Der Entwurf des Kanukonzepts („Gemeinsames Konzept der Städte Nürnberg und Fürth für einen naturverträglichen Bootstourismus auf Pegnitz, Rednitz und Regnitz -Kanukonzept) sieht vor, dass Schifffahrtsgenehmigungen zur Bereitstellung von Wasserfahrzeugen ausschließlich orts- und sachkundigen Mitgliedern ortsansässiger Kanuvereine erteilt werden sollen.

Die Gewässer dürfen nur bei einem Mindestwasserstand von 50 cm befahren werden. Nebengewässer, Nebenarme und Zuflüsse dürfen nicht befahren werden. Nebenarme wie an der Pegnitz beim Westfriedhof sollen mit Totholz vor Befahren geschützt werden.

Einige Gewässer sind während der Vogelbrutzeit 1.3.- 15.7. für den Kanusport tabu. Die Ausnahmen betreffen kundige Kanut*innen der Kanuvereine mit Europäischem Paddel-Pass Deutschland, Stufe 2 (EPP-2) zu bestimmten Tageszeiten auf der Rednitz, Regnitz und Pegnitz (nicht zwischen Stehender Welle und Röllingersteg). Wie bisher soll die Pegnitz vom Lederersteg bis Stadtgrenze Fürth vom 1.11. bis 30.4. gesperrt bleiben.

Stand-up-paddling ist ausschließlich im Abschnitt Rednitz-Süd zwischen der Ausstiegstelle Steinhauserweg und dem Vereins-Steg in Mühlhof zugelassen. Schlauchboote und Flöße werden auf allen vier untersuchten Flussabschnitten ausgeschlossen.

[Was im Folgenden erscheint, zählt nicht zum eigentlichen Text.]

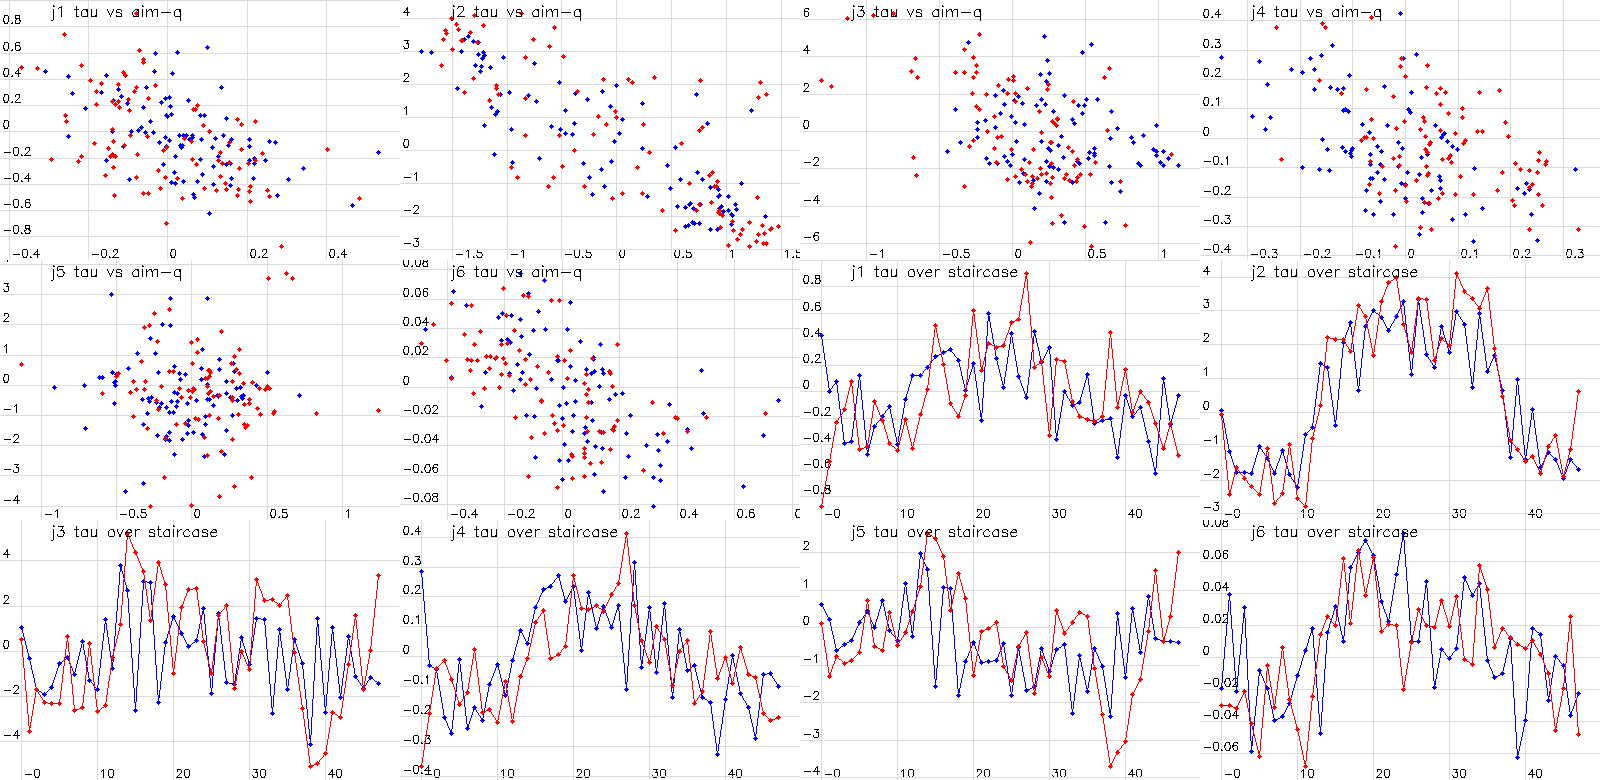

Maßnahmen zur Information und Lenkung u.a. durch land- und wasserseitige Informations- und Hinweistafeln, Information zu geeigneten Ein- und Ausstiegsstellen, Pegelständen, Kennzeichnung sensibler Bereiche, Festlegen und Bekanntmachen von Verhaltensregeln sind vorgesehen. Ungeeignete Ein- und Ausstiegsstellen sollen geschlossen oder verlegt werden.

Maßnahmen zur Verbesserung gewässerökologischer Defizite (wie z. B. Anlage von Hochstaudensäumen und Schilfröhrichten, Strukturverbesserungen, Auengehölze, Lehmwände für den Eisvogel) sollen in Zusammenarbeit mit dem Wasserwirtschaftsamt realisiert werden.

Bei ausreichendem Wasserstand können damit von Jedermann befahren werden:

  • Rednitz/Mühlhof bis Steinhauser Weg (ganzjährig),
  • Rednitz/Steinhauser Weg bis Katzwang (außer Vogelbrutzeit),
  • Rednitz/öff. Einstieg Kanuverein bis Rothenburger Straße (ganzjährig),
  • Rednitz/Förstermühle bis Flussdreieck (ganzjährig),
  • Regnitz/Flussdreieck bis Stadelner Wasserrad (außer Vogelbrutzeit),
  • Regnitz/Stadelner Wasserrad bis Vach Kunstmühle (außer Vogelbrutzeit).

Im ersten Halbjahr 2023 sollen die Stadtratsgremien von Nürnberg und Fürth das Kanukonzept beraten. Der BN appelliert an die Parteien in den Ratsgremien, den gefundenen Kompromiss nicht politisch zu verwässern.